Já os voos diretos de longo curso a partir de aeroportos da Irlanda do Norte ficam isentos desta taxa, desde que a primeira etapa da viagem tenha como destino um país da banda B.

Outros países também agravam taxas sobre voos?

Em França (fonte em inglês), a Taxa de Solidariedade sobre Bilhetes de Avião registou aumentos significativos em 2025. Aplicada a todos os voos com partida do país, a atualização das tabelas fez subir o valor de 2,63 para 9,50 euros nos bilhetes de classe económica e premium para a Europa, enquanto os passageiros em classe executiva passaram a pagar 30 euros, em vez de 20,27 euros.

Nas rotas de média distância, a taxa passou de 7,51 para 15 euros nas classes Económica e Premium e de 63,07 para 80 euros nas classes Business e La Première. Nos voos de longo curso, a taxa em Económica e Premium aumentou de 7,51 para 40 euros e, em Business e La Première, de 63,07 para 120 euros.

A Noruega (fonte em inglês) voltou a aplicar uma taxa sobre bilhetes de avião em 2022, após uma suspensão temporária de dois anos.

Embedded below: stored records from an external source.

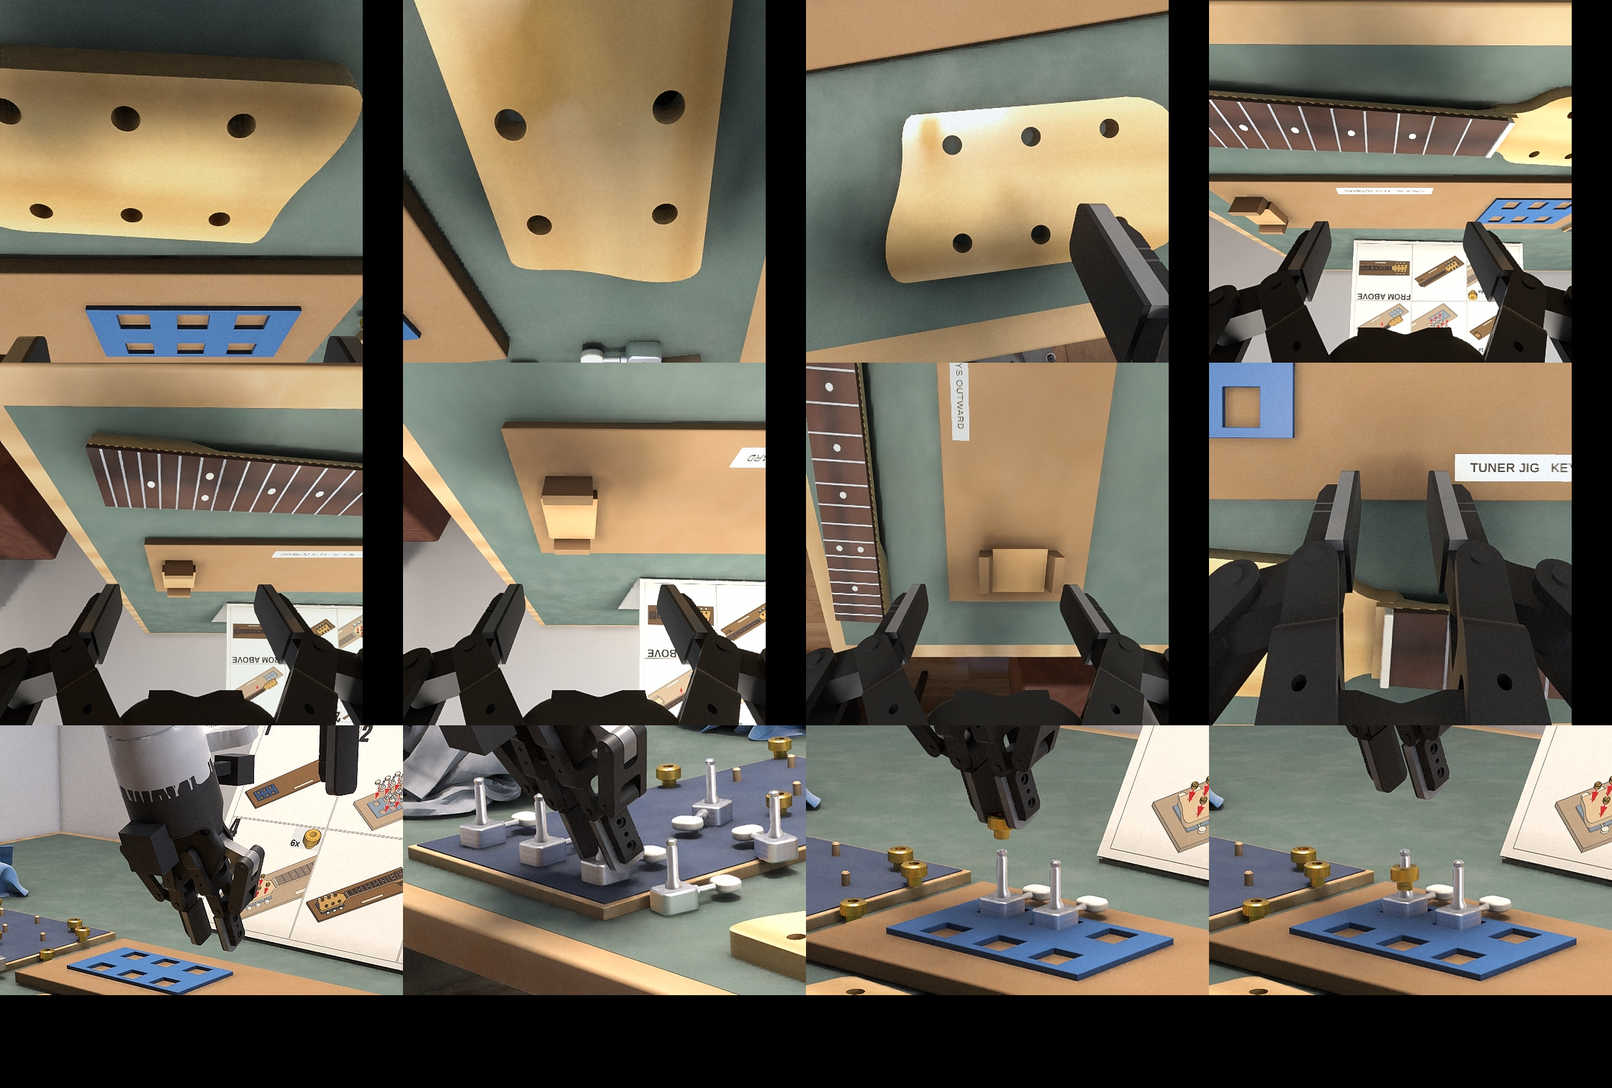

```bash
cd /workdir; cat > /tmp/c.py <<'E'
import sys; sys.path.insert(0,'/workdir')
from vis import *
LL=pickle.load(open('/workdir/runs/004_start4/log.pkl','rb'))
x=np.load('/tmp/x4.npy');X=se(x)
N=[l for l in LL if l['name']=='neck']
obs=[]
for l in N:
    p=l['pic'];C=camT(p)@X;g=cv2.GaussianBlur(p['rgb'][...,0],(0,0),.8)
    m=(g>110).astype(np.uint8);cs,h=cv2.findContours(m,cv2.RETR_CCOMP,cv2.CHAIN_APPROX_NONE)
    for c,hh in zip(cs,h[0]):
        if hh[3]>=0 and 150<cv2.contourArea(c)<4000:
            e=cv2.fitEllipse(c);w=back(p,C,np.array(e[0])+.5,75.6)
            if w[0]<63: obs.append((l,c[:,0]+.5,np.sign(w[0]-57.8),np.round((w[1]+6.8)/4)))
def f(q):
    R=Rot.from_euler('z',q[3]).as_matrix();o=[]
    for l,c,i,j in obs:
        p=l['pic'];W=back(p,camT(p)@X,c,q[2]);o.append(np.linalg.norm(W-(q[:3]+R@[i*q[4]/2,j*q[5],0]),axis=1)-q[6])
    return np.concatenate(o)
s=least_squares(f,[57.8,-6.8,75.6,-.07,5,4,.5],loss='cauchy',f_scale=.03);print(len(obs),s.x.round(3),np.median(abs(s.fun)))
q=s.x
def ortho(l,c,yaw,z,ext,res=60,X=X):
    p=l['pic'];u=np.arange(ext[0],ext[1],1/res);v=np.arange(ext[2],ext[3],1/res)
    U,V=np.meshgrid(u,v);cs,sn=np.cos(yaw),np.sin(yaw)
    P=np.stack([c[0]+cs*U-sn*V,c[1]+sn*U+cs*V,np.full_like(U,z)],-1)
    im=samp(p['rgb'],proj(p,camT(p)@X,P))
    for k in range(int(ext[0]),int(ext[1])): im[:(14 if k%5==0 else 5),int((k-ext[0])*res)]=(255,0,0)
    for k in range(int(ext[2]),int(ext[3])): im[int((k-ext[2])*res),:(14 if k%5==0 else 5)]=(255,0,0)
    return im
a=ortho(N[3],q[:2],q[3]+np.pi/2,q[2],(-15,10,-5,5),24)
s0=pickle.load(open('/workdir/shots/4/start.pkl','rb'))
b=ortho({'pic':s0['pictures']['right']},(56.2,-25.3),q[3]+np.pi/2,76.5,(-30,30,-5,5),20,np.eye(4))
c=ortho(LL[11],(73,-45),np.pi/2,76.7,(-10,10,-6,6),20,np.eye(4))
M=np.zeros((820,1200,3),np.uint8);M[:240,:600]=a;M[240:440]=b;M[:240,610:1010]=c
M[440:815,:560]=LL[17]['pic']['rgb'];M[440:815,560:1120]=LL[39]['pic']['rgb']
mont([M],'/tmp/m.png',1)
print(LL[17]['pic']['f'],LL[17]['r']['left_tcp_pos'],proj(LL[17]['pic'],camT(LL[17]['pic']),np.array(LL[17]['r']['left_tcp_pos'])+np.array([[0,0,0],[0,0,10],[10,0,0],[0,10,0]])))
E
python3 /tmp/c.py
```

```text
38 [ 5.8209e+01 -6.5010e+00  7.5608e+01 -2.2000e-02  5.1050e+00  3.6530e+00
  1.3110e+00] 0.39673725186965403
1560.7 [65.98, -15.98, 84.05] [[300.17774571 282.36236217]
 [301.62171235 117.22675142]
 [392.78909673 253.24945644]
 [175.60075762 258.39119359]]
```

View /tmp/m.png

Em 2026, o país usa um sistema de dois escalões, com uma taxa reduzida de 61 coroas (5,42 euros) aplicável a voos para a Europa e uma taxa elevada de 350 coroas (31,12 euros) para todos os outros destinos.

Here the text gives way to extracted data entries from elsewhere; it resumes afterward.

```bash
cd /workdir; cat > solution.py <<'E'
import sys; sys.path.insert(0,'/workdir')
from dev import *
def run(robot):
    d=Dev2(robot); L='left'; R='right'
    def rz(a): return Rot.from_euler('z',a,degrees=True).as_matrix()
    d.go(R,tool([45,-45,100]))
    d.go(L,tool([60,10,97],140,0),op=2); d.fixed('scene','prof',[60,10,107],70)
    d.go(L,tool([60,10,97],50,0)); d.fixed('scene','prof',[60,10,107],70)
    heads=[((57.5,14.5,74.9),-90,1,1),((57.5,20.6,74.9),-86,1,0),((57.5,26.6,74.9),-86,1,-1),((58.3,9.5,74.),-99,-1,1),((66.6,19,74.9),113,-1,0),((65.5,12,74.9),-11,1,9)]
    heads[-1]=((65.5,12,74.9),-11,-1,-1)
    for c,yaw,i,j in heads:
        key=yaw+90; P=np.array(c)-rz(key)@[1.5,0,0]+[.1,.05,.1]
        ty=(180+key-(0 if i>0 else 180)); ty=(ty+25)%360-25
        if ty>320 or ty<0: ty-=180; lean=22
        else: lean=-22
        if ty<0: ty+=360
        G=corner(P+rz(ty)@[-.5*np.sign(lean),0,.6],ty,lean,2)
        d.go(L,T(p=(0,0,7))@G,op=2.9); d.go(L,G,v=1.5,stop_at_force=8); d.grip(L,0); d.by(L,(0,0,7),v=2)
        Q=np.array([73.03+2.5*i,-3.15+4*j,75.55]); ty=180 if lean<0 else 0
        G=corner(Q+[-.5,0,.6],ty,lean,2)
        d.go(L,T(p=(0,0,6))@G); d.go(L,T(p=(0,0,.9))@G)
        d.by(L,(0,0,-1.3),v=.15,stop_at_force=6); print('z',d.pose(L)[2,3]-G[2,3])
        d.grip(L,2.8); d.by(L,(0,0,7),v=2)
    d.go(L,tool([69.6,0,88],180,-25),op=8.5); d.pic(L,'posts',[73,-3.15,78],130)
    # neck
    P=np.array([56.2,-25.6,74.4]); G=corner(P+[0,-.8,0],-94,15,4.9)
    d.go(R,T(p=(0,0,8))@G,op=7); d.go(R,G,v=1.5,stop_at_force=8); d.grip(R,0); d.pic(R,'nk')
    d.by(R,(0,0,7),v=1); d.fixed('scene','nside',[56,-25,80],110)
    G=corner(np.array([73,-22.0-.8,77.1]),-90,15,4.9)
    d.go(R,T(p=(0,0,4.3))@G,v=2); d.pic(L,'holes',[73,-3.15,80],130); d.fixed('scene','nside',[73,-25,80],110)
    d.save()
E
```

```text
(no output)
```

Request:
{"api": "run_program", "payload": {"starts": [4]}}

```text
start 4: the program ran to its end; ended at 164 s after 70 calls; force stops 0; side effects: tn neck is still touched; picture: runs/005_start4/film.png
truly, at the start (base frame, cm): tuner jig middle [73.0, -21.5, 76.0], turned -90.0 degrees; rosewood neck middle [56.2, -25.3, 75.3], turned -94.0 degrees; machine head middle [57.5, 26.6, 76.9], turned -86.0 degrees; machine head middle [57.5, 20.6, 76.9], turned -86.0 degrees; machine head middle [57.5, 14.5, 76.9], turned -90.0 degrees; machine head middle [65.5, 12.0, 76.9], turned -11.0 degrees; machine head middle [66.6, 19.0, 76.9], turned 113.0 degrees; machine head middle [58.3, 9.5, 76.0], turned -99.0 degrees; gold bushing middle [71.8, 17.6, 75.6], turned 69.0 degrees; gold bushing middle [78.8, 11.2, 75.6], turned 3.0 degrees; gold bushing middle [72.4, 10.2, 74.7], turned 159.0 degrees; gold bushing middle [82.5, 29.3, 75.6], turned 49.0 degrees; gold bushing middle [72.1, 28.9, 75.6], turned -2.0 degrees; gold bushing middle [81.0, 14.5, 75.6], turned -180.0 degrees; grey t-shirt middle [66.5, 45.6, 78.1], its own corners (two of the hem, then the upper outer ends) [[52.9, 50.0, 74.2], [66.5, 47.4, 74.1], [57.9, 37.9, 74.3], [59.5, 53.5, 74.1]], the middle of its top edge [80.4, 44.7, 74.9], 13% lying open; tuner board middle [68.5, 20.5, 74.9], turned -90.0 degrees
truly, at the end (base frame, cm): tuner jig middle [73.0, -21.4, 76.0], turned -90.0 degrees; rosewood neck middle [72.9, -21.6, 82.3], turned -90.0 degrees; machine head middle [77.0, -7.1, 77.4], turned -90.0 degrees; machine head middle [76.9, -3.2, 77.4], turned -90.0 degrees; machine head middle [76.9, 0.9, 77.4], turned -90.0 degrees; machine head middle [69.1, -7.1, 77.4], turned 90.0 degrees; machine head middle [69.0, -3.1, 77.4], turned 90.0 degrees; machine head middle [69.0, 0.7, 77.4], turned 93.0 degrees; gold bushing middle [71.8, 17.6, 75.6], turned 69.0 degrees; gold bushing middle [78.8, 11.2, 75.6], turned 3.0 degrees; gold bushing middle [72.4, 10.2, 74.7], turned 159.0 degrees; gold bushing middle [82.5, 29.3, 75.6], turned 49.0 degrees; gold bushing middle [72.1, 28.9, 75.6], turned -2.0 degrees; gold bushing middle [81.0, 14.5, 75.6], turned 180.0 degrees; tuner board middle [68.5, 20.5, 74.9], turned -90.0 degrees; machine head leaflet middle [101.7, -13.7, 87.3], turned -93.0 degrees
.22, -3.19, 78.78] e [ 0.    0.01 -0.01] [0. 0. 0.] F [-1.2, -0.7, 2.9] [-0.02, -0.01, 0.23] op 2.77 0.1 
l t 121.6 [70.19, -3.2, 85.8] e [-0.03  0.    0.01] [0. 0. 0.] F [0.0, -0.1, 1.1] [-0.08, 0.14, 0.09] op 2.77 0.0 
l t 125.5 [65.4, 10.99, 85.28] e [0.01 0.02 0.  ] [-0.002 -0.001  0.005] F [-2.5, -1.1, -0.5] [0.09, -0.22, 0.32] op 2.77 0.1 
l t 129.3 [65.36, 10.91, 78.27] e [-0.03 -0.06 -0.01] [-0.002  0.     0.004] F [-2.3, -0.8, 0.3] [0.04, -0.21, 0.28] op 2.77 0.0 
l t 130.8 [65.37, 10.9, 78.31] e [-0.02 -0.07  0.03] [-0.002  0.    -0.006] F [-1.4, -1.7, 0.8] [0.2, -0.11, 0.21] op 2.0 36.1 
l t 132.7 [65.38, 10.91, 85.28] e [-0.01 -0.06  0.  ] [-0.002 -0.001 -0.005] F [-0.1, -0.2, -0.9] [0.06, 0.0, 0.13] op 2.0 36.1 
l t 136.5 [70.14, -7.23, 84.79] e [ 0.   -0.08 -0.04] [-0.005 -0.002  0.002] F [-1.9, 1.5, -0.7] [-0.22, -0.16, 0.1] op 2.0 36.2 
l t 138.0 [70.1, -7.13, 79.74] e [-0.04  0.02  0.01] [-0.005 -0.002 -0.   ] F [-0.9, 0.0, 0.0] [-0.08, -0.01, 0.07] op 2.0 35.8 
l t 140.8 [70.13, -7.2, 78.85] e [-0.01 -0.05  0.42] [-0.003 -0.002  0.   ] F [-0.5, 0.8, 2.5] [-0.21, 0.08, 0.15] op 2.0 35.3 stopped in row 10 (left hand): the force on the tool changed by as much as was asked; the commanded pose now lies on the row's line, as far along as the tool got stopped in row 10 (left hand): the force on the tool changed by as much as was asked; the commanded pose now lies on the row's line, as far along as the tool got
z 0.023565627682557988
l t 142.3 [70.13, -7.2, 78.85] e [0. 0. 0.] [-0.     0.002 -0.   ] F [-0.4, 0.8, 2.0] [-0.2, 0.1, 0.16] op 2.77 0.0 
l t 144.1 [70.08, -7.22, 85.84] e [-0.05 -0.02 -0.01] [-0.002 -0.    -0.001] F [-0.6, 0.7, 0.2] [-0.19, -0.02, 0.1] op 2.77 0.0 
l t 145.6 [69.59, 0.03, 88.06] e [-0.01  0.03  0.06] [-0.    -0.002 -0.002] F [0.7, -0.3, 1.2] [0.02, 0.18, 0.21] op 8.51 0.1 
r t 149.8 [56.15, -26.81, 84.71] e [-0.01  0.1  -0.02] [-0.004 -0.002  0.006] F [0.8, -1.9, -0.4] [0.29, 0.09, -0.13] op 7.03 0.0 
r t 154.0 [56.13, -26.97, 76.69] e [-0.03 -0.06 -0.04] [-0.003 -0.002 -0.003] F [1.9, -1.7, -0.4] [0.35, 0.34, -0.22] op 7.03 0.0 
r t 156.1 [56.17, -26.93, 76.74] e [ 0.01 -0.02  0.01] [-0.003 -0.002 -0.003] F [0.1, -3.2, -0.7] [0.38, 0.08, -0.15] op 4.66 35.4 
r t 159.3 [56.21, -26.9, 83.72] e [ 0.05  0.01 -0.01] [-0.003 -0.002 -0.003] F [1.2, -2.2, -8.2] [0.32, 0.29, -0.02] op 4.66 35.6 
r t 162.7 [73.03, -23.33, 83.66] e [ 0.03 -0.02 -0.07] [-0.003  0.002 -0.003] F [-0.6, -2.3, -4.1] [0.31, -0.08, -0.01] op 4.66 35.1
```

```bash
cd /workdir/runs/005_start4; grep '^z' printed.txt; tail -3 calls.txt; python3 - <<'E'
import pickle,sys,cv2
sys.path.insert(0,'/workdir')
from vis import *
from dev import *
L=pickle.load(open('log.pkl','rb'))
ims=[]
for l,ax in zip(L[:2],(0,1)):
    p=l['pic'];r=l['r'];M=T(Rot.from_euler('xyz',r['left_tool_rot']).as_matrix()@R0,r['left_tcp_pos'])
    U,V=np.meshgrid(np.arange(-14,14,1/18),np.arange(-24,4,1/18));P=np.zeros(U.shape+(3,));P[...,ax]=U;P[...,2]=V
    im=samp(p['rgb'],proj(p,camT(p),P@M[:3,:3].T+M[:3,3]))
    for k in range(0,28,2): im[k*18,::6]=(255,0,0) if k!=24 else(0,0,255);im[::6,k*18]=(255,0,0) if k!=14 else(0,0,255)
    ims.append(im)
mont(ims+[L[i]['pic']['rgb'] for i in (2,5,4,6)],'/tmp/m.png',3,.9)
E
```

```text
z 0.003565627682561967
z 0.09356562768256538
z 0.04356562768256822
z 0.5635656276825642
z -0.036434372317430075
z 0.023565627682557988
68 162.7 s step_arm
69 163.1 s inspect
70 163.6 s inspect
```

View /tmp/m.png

Estão isentos da taxa os passageiros em trânsito, os funcionários das companhias aéreas que viajam em serviço, as crianças com menos de dois anos e os passageiros da NATO.

E fora da Europa?

Do outro lado do Atlântico, nos voos domésticos dentro dos EUA, o Airport and Airway Trust Fund (AATF) recebe 7,5% do valor das tarifas através do Federal Ticket (Excise) Tax, um imposto federal sobre os bilhetes.

Há ainda outras taxas, como a Domestic Segment Tax, de 5,20 dólares (4,51 euros) por passageiro e por segmento que liga a um aeroporto maior, e uma taxa fixa de 5,60 dólares (4,81 euros) por trajeto, destinada a cobrir despesas de segurança.

Já nos voos com partida dos EUA, os passageiros pagam ainda a International Departure/Arrival Tax, de 23,40 dólares (20,31 euros), a Customs User Fee e a Immigration User Fee, de 7,39 dólares (6,41 euros) e 7 dólares (6,08 euros), respetivamente.

Singapura, por seu lado, numa altura de tensões regionais no Médio Oriente, teve de adiar temporariamente os planos para ser o primeiro país a introduzir uma taxa de combustível sustentável cobrada aos passageiros.

A Autoridade da Aviação Civil de Singapura (CAAS) tinha inicialmente previsto que a Sustainable Aviation Fuel (SAF) Levy começasse a ser cobrada em abril de 2026. No entanto, invocando o “impacto do conflito em curso”, a CAAS anunciou (fonte em inglês) que a medida só entrará em vigor em outubro de 2026.

O conflito teve efeitos devastadores no custo do combustível. O encerramento do estreito de Ormuz fez disparar o preço do combustível para aviação na Ásia e na Oceânia para uma média semanal de 208,79 dólares (181,23 euros) por barril, segundo uma análise da IATA (fonte em inglês).